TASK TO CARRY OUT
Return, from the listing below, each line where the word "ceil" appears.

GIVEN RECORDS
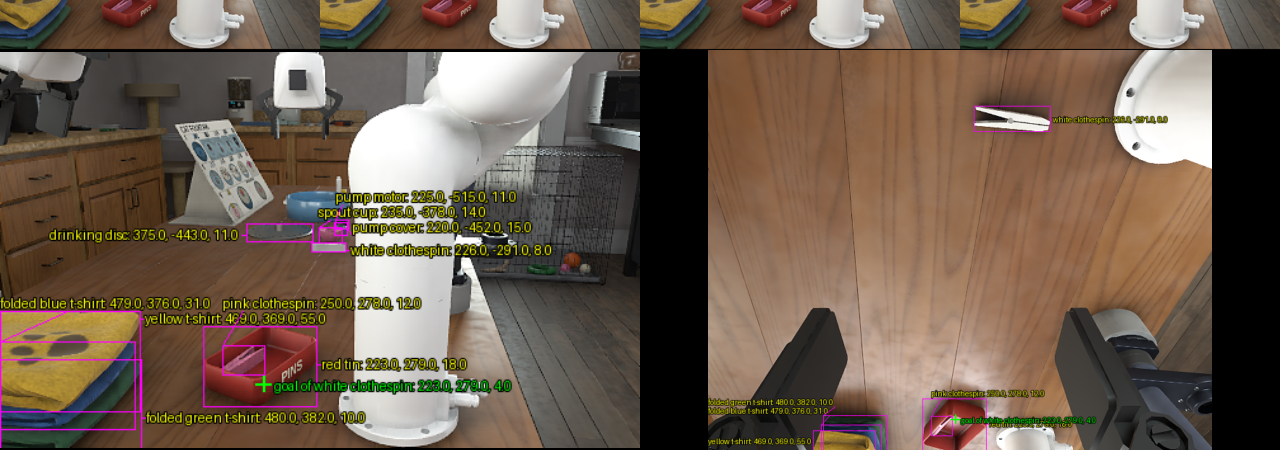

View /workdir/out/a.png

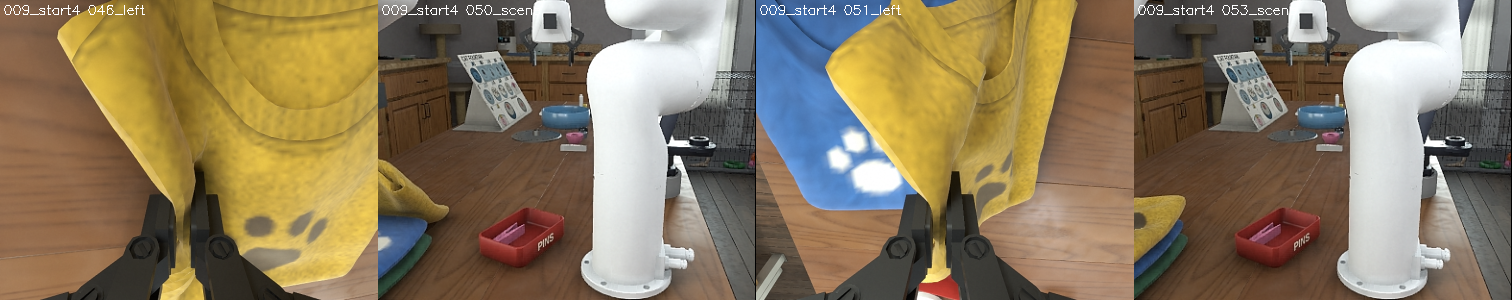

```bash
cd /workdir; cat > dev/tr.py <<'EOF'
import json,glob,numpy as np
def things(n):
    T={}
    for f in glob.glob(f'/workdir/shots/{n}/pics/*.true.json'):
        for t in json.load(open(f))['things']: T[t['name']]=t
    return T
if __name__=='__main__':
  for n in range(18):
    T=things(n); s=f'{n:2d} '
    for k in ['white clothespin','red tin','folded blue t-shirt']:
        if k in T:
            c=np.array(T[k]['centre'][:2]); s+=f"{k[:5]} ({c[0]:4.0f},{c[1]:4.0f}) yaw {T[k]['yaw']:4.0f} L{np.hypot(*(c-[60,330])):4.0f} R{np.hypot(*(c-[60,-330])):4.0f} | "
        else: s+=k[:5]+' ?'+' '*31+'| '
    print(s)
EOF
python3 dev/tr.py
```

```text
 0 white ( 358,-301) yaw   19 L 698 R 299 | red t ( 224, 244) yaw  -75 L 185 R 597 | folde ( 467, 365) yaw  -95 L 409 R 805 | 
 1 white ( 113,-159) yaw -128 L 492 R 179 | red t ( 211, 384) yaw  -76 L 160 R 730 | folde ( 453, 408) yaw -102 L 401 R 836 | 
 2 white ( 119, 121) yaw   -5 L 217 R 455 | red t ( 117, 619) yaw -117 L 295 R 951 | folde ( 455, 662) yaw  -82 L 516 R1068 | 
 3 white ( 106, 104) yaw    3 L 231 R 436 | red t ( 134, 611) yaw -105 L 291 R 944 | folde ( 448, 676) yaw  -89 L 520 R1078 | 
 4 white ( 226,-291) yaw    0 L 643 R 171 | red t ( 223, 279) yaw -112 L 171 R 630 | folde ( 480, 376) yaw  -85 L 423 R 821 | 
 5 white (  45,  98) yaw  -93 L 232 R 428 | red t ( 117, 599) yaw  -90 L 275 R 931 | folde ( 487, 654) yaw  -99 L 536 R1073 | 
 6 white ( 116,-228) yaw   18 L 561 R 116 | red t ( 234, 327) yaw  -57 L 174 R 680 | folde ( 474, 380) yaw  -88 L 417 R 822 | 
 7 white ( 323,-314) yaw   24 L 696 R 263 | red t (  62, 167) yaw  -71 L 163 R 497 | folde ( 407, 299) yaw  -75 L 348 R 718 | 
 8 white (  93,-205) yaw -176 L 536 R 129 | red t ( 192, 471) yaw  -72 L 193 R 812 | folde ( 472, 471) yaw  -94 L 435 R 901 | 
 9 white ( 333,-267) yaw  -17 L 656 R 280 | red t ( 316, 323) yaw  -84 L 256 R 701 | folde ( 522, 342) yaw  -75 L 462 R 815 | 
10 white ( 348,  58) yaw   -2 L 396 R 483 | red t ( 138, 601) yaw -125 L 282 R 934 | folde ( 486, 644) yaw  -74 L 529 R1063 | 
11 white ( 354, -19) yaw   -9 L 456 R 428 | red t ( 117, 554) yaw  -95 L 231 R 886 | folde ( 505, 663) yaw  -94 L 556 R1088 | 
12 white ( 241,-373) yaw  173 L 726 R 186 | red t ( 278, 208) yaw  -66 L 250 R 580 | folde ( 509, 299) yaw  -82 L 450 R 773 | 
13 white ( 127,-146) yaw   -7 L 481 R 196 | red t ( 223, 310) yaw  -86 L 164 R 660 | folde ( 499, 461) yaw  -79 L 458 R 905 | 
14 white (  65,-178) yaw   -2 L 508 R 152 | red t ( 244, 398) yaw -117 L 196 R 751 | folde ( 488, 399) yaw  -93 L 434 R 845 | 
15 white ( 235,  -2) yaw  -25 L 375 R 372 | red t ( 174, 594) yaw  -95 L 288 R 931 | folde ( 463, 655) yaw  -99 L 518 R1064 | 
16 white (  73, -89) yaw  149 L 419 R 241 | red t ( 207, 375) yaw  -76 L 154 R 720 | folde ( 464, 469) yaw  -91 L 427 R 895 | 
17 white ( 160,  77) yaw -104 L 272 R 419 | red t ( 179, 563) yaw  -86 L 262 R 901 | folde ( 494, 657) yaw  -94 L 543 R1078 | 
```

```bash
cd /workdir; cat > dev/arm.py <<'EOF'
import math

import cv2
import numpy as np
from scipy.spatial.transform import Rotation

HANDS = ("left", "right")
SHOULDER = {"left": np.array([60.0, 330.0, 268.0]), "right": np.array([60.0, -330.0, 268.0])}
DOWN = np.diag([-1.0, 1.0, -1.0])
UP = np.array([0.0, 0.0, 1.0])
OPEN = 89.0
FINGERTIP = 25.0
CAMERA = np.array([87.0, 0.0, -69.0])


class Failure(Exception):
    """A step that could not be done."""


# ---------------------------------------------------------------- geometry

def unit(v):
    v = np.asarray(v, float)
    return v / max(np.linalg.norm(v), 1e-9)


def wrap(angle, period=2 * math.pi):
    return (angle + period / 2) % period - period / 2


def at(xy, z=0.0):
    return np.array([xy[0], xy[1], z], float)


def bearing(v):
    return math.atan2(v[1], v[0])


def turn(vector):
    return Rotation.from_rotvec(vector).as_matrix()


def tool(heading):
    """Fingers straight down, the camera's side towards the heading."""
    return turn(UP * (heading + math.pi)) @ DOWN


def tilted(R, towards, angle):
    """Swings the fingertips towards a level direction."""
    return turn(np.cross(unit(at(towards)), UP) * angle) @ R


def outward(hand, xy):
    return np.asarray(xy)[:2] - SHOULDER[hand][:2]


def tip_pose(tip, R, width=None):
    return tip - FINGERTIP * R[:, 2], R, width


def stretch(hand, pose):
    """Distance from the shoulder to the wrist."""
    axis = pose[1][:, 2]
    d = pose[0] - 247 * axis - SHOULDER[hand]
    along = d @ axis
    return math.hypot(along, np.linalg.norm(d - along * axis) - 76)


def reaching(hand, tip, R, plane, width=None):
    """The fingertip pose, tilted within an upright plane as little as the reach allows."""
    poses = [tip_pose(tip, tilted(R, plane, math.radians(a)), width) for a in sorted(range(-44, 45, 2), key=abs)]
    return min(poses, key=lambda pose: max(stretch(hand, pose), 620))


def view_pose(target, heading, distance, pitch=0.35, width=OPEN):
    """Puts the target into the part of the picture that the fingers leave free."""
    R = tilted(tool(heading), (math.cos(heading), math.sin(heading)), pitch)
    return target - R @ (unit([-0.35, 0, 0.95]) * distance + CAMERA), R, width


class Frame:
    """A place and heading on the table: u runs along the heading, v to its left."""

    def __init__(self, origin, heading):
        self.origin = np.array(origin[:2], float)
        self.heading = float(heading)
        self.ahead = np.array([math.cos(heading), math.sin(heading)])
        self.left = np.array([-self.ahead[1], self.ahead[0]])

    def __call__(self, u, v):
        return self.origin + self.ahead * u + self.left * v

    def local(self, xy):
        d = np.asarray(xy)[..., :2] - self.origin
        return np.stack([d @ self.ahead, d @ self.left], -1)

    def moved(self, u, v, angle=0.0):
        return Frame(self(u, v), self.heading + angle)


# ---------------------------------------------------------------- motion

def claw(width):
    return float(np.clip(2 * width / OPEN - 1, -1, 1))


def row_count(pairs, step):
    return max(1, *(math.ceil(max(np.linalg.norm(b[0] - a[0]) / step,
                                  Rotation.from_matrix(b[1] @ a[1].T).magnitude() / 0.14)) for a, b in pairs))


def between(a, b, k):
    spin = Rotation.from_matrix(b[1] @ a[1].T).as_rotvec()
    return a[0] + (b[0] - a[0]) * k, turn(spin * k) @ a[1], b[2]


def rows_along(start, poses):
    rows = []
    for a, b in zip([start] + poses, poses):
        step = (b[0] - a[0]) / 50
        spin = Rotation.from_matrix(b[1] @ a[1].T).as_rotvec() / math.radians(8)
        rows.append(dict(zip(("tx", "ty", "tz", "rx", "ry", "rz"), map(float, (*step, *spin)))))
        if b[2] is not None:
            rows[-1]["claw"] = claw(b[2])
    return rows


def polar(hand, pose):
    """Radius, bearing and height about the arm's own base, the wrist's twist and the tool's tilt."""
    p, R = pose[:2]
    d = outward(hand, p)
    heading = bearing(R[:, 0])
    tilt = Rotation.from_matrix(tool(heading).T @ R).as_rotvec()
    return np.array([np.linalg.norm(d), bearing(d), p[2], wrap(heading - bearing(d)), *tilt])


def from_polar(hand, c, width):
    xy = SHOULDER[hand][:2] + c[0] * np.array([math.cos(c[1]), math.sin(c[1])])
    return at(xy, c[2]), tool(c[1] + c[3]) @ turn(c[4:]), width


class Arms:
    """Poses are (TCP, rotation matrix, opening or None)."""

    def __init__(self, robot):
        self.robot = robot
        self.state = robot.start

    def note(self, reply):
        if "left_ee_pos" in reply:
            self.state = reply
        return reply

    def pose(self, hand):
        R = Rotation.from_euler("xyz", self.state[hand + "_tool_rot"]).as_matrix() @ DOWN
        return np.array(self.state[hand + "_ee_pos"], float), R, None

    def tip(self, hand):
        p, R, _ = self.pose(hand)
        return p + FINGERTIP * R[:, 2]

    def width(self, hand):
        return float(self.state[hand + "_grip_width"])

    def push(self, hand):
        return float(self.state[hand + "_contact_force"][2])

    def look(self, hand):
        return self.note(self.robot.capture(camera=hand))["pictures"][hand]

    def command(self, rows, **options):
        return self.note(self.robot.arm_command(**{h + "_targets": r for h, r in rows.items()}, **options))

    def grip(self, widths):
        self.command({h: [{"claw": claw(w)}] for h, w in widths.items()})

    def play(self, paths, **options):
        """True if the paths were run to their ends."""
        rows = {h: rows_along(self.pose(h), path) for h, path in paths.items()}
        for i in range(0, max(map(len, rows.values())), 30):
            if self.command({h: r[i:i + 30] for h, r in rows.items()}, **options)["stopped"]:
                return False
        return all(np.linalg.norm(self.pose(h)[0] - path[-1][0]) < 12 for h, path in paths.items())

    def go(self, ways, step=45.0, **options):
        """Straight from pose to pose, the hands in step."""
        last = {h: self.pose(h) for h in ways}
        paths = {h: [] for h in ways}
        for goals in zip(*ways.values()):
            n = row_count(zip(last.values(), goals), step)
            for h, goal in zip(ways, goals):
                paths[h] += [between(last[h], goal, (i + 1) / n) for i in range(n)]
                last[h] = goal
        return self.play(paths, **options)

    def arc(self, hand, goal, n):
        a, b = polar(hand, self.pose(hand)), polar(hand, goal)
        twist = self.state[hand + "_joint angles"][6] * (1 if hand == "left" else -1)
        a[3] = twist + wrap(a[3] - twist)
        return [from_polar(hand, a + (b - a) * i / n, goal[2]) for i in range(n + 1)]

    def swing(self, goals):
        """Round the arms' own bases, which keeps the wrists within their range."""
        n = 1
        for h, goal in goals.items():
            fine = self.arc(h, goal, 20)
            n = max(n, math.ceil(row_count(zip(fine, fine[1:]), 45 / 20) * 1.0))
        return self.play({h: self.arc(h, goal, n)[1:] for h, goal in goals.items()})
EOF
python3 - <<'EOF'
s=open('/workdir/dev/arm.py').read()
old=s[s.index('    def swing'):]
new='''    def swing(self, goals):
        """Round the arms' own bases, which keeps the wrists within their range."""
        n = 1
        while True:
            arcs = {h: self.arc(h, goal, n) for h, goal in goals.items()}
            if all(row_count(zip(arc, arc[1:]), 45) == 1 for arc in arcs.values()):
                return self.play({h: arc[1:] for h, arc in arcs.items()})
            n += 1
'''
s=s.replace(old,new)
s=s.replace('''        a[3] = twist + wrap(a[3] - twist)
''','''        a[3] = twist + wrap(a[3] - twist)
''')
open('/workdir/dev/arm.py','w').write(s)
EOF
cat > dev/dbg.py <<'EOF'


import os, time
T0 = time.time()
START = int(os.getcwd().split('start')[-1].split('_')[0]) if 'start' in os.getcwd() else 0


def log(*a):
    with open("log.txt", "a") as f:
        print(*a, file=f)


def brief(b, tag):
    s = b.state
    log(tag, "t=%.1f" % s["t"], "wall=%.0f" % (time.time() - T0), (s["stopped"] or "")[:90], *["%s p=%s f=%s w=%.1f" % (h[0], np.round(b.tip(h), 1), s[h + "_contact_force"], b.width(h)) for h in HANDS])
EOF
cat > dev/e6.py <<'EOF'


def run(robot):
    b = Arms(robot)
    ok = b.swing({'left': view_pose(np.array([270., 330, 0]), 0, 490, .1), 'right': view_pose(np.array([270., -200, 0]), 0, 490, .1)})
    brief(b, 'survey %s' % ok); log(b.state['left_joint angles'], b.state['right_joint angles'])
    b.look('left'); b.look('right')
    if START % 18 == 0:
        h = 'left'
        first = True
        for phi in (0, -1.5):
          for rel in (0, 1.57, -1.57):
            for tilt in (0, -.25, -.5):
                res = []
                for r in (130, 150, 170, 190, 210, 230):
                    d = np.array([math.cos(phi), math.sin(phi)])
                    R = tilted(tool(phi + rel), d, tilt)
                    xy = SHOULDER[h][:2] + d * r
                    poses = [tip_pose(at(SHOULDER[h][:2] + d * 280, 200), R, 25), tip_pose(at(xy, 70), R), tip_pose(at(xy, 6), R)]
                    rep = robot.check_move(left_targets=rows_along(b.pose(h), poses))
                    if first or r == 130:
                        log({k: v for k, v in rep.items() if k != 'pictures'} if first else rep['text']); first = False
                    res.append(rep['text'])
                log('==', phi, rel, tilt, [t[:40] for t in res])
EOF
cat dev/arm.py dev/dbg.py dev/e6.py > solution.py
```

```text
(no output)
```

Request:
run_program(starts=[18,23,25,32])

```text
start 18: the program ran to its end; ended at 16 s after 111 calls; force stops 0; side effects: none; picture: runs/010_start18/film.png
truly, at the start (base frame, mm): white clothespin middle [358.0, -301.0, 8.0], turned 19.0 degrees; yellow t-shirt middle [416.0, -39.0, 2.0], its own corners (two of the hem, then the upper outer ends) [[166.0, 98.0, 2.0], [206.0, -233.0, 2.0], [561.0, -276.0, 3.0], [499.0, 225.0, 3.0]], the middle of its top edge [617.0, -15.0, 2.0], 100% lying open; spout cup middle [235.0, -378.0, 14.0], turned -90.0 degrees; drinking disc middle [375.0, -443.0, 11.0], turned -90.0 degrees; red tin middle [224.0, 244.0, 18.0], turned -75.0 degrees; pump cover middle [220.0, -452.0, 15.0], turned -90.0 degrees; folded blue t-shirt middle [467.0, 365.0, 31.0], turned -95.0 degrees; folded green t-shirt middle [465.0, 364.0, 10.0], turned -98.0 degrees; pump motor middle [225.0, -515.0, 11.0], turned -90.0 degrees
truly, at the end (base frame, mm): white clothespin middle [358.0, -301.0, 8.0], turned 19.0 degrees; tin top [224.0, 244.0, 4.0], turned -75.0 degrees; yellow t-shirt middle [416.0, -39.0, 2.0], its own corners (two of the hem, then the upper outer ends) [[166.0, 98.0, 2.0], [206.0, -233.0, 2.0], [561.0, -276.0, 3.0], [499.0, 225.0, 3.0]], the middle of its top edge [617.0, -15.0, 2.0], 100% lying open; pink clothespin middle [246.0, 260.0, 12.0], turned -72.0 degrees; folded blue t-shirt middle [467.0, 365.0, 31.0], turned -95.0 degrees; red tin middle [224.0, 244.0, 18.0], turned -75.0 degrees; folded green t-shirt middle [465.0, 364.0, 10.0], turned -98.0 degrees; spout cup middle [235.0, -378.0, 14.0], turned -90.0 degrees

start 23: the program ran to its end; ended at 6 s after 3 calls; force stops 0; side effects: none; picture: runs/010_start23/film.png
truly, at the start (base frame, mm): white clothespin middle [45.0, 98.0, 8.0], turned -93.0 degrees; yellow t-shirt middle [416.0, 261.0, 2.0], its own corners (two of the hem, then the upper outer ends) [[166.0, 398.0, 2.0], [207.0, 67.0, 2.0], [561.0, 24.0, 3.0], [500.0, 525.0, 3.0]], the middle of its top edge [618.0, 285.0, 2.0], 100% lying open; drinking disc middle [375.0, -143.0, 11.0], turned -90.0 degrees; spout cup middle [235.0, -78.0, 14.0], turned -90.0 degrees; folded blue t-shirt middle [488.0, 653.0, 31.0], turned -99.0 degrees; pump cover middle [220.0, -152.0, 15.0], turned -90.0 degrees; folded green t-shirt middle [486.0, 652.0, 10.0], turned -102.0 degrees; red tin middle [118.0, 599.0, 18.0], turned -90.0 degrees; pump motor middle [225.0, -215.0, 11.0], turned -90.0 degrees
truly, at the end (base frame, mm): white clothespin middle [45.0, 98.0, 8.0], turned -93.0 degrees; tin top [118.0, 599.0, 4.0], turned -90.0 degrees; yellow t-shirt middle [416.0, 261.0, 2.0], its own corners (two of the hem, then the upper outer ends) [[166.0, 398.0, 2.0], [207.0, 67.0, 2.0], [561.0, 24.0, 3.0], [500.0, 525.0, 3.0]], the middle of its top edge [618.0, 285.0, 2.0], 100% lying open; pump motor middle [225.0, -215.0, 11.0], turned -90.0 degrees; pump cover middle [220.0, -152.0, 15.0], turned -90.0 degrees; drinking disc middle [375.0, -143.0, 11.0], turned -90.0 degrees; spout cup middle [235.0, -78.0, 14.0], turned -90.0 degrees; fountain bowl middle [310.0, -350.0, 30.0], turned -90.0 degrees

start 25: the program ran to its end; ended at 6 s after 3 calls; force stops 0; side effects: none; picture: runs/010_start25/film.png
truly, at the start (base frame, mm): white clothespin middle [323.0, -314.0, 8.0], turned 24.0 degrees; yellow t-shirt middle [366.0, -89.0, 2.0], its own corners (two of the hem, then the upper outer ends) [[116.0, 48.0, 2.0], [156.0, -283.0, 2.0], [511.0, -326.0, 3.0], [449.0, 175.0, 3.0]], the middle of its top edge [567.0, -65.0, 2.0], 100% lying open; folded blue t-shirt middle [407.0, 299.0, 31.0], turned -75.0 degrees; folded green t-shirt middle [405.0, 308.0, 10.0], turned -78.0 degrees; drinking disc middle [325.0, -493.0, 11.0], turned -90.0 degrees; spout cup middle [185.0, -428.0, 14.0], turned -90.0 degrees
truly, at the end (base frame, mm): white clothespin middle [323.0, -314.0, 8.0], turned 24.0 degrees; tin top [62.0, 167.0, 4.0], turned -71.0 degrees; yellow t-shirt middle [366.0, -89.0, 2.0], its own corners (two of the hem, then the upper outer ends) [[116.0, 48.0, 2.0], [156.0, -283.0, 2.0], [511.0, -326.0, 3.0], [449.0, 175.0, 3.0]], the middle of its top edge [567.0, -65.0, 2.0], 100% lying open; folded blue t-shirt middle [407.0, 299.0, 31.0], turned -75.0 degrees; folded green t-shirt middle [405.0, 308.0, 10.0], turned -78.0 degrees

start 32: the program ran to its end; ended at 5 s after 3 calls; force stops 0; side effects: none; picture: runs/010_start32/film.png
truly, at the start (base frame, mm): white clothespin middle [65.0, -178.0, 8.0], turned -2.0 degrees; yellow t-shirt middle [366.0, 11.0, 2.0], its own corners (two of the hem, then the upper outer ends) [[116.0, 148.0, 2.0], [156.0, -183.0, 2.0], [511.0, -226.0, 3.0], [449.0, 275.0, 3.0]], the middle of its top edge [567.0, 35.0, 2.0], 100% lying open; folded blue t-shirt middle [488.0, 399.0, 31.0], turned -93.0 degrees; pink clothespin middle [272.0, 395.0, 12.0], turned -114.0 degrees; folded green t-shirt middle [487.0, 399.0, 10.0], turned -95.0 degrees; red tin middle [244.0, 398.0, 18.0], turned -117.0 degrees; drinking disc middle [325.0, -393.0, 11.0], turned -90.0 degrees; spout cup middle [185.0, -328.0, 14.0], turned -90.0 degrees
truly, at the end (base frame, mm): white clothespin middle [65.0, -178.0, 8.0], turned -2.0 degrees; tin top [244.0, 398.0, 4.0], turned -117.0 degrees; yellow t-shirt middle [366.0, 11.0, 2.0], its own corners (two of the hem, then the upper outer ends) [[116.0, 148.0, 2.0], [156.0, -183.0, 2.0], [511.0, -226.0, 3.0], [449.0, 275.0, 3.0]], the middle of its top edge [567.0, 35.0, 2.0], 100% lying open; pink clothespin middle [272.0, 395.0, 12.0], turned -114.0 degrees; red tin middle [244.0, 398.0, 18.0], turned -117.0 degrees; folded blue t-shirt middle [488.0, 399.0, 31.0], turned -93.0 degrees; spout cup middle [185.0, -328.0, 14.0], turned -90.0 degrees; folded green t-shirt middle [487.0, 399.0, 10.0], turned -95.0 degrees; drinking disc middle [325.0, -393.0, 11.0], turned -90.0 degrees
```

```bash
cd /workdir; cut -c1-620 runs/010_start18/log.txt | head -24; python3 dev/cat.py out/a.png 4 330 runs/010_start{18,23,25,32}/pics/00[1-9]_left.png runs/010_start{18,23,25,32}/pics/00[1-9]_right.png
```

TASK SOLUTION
    return max(1, *(math.ceil(max(np.linalg.norm(b[0] - a[0]) / step,
            n = max(n, math.ceil(row_count(zip(fine, fine[1:]), 45 / 20) * 1.0))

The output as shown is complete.